Cycling in the Sixties
Submitted by Bob Tate
I was a member of the Welwyn Wheelers, I joined in 1958 when I was about 15, and the photo was taken when I was marshalling the Welwyn Wheelers’ Road race. I think I was about 20 at the time and had discovered the pleasures of the early sixties with emerging modern music, clubs, parties, drinking and other stuff. The bags under my eyes and the pallor speak for themselves!
I am looking a bit portly and had given up ‘serious’ cycling by then. The cycling clothes were typical of the day, rolled up jeans or plus 2’s – tweedy trousers than came below the knee with elastic in them, worn with long socks and a couple of jumpers. NO ONE in the club wore shorts or club kit except for racing. Cycling shoes were leather with nailed on shoe plates. Crash hats had not been invented for road cycling and in the winter we wore little black berets – very cool!

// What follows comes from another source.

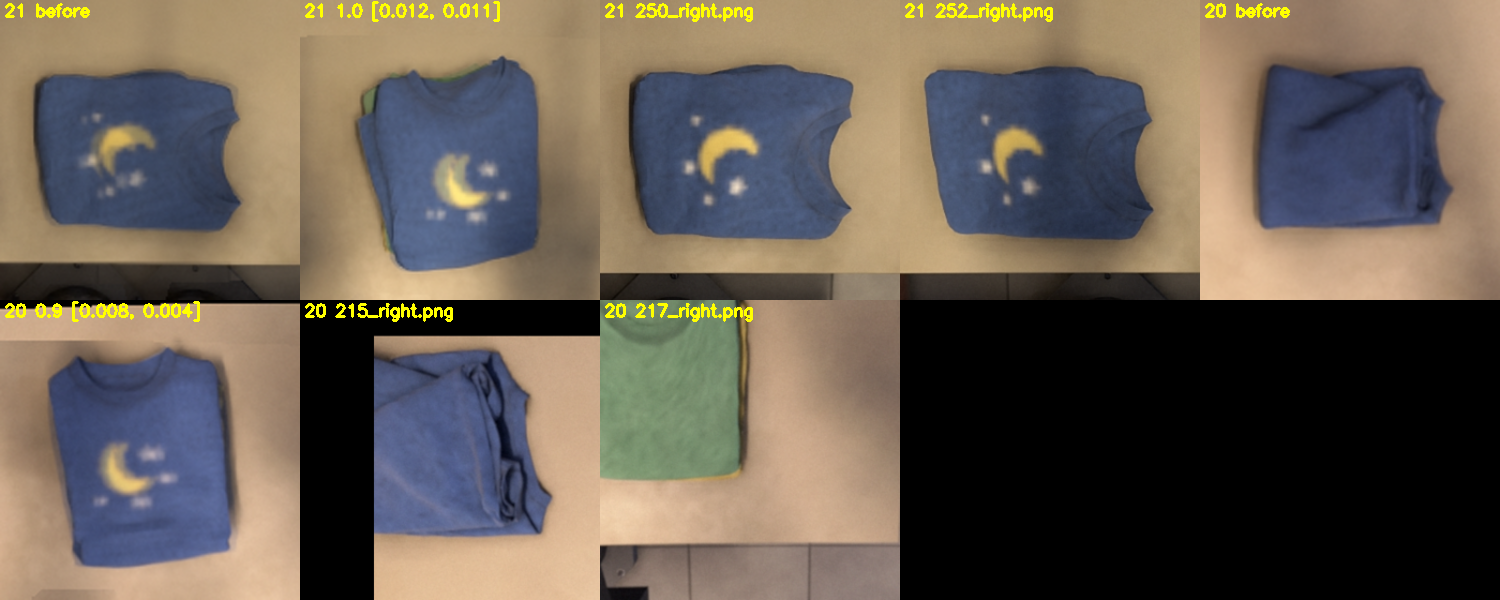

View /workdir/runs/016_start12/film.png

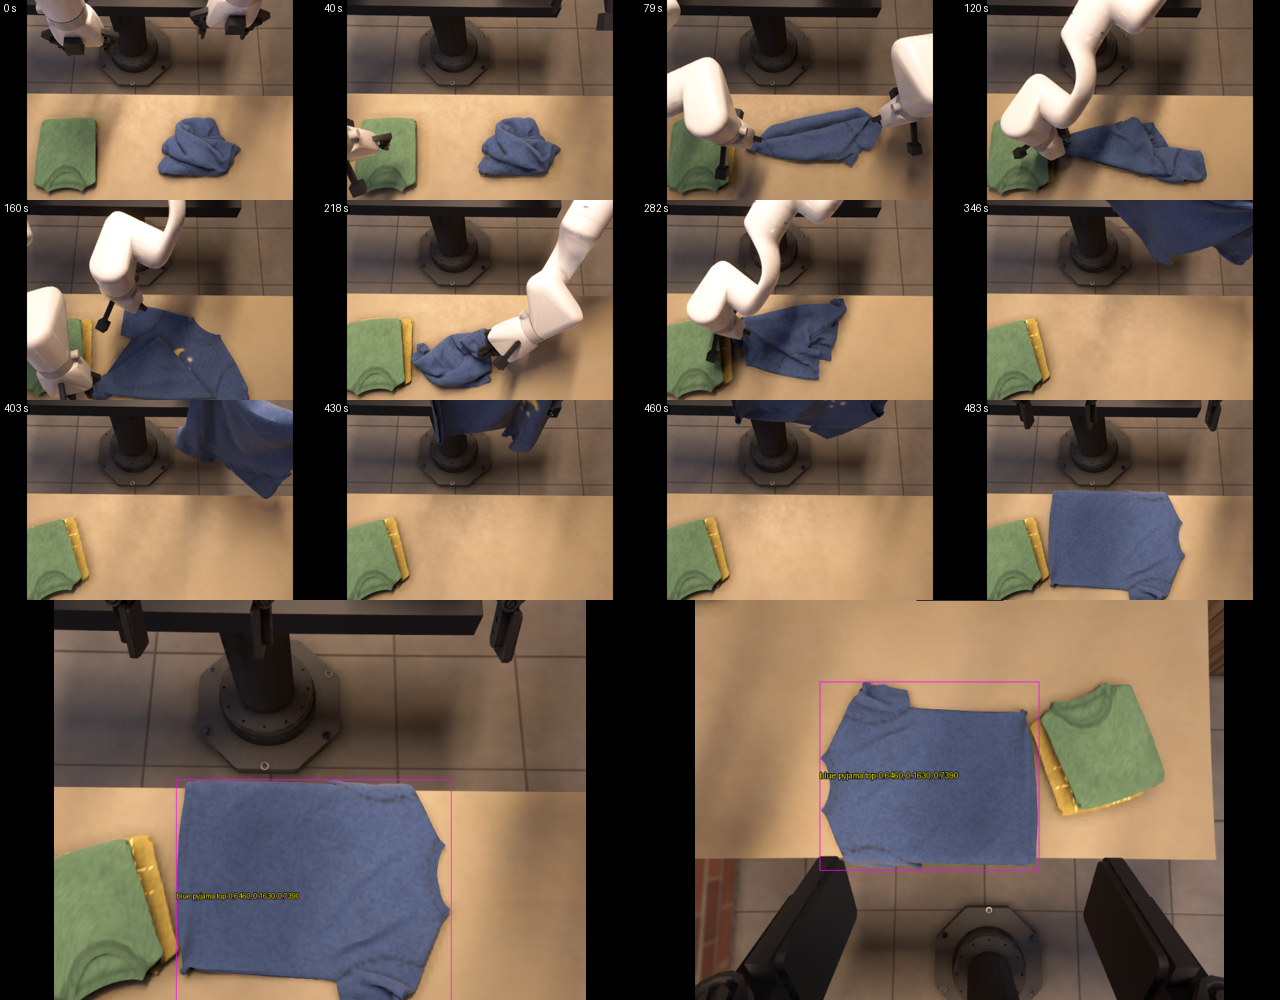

The Wheelers had some very good riders including a National Sprint Champion, and the boy I joined with (Brendan McKeown) who became National Pursuit Champion and some very good road racers who did not come out with us much.
Club Runs were rather ferocious as I remember with no quarter given, taken or expected and every 30mph sigh and hill top had to be sprinted for. If you got dropped, too bad, and navigation was by road signs.
Destination was chosen on the day and we usually stopped at a cycling café and the better off members (not me as I was at school still) had a cooked lunch. I don’t remember eating on the rides but I can remember being hungry when I got home!
We took turns on the front and changed by the lead pair parting and the rest riding through. Four abreast for a few seconds but it worked well. Strong pairs did long pulls and the weaker ones shorter. I don’t remember a single crash on a club run.
WW was very much a racing club and my efforts were considered pretty mediocre. I managed a
1hr 05m 25 mile TT and a 24min 10 mile TT – both on fixies (the 25TT on 72” Guy)! 10’s were only for ladies and juniors. There was no way to measure your speed or effort unless your watch had second hand.
I tried a few junior road races, mainly around Whitwell but don’t recollect finishing one.
WW was a very sociable club, we had a club hut when I first joined and Friday was ‘Club Night’ and we played, skittles, darts, cards, drank tea, entered events and socialised. During my time the Gosling Stadium was built very nearby and our clubroom moved to that. Advice to young members was freely and vigorously given and you were expected to take it. The demographic was very different to today. Most rider gave up ‘serious cycling’ by their mid twenties. People got married and had kids earlier and with 40-44 hour week and two weeks holiday people did not have the time. Older members who had stopped cycling ran the club and later lots of events at the Gosling Stadium.
I remember the bike I am riding in the photo very clearly as I built it. I bought the frame new and it cost me a fortune at the time, although older members were generous in passing on used bits.
Frame: Made to measure Alan Shorter. 22in, 72 degrees parallel, Reynolds 531 Double Butted steel tubing. Nervex Professional Lugs and Campag Fork Ends. Flamboyant purple with gold lug lining and pale blue panels.
Wheels: Airlight Q/R hubs with Fiamme Sprint (Tubular) rims (built by me)
Tyres: Tubular – Clement 50s
Brakes: Mafac centre pull
Stem: GB chromes steel and alloy GM Maes handle bars
Gears: Campag 2 X 5 speed with down-tube non-indexed shifters
Chainset: Stronglight Criterium 53/42
Pedals: Lytard with toe clips and straps
Saddle: Brooks Competition Special with big copper rivets I put in and the clip turned upside down.
Pump: Full length, fitted in the frame and actually worked.
Strange: I can still remember the spec but can’t remember what day it is sometimes!
I bought the frame on un-official Hire Purchase and cycled to Alan Shorter’s shop in Archway in North London every Saturday morning to pay an instalment. It cost me all my paper-round money.
Tubular tyres were normal serious cycling gear then. We usually carried two spares in a roll behind the saddle with cycling cape if rain threatened. You could change a tyre in a minute or two. If you were doing a long ride on your own you also carried a needle and thread and puncture outfit so you could unstitch the tub and repair the puncture and sew it up again. There were no mobiles then and few phone boxes but as no one at home had a phone there was no one to call anyway so you had to be independent!
I left school at 18, started work and after few months of cycling about 8 miles to work, bought a BSA Bantam 125cc motorbike. The club secretary said to me ‘that’s you finished now’. – he was right, till about 2008 when I started up again.